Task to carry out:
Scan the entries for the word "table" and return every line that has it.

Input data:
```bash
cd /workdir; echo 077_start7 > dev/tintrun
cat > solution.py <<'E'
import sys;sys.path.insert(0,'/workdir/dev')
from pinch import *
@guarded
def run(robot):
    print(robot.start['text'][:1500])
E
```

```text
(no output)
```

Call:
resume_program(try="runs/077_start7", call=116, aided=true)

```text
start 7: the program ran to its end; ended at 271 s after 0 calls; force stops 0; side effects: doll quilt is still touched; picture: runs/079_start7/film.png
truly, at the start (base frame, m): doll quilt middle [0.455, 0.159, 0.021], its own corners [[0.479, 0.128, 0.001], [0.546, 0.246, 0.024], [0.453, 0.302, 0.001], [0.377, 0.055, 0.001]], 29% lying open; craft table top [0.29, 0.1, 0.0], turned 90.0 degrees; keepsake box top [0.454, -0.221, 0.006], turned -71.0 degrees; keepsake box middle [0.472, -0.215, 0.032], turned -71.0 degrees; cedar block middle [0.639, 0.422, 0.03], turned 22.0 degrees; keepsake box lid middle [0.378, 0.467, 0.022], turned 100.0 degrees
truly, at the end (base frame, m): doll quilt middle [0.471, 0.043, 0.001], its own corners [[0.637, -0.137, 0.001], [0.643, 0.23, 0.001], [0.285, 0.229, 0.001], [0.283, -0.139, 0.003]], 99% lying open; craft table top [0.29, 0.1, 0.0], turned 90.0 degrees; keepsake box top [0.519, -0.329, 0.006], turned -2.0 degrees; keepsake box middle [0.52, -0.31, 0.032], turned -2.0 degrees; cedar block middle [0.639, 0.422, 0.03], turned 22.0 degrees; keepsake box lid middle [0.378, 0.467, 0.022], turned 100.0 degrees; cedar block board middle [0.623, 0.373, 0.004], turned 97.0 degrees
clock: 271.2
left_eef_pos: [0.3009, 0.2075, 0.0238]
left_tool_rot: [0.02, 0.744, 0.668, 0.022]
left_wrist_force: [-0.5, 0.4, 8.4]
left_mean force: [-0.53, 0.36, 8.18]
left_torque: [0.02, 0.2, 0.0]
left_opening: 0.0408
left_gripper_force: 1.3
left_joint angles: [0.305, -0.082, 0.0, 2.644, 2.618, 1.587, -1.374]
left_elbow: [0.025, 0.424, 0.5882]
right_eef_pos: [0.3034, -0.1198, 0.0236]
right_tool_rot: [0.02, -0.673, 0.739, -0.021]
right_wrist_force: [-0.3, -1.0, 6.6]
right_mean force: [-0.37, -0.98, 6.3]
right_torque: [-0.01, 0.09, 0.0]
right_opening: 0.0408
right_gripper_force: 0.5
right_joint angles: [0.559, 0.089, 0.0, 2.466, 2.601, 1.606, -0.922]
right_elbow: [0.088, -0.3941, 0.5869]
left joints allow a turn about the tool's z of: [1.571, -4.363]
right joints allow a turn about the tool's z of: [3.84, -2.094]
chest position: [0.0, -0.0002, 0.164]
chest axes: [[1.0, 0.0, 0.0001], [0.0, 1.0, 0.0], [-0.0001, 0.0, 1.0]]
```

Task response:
truly, at the start (base frame, m): doll quilt middle [0.455, 0.159, 0.021], its own corners [[0.479, 0.128, 0.001], [0.546, 0.246, 0.024], [0.453, 0.302, 0.001], [0.377, 0.055, 0.001]], 29% lying open; craft table top [0.29, 0.1, 0.0], turned 90.0 degrees; keepsake box top [0.454, -0.221, 0.006], turned -71.0 degrees; keepsake box middle [0.472, -0.215, 0.032], turned -71.0 degrees; cedar block middle [0.639, 0.422, 0.03], turned 22.0 degrees; keepsake box lid middle [0.378, 0.467, 0.022], turned 100.0 degrees
truly, at the end (base frame, m): doll quilt middle [0.471, 0.043, 0.001], its own corners [[0.637, -0.137, 0.001], [0.643, 0.23, 0.001], [0.285, 0.229, 0.001], [0.283, -0.139, 0.003]], 99% lying open; craft table top [0.29, 0.1, 0.0], turned 90.0 degrees; keepsake box top [0.519, -0.329, 0.006], turned -2.0 degrees; keepsake box middle [0.52, -0.31, 0.032], turned -2.0 degrees; cedar block middle [0.639, 0.422, 0.03], turned 22.0 degrees; keepsake box lid middle [0.378, 0.467, 0.022], turned 100.0 degrees; cedar block board middle [0.623, 0.373, 0.004], turned 97.0 degrees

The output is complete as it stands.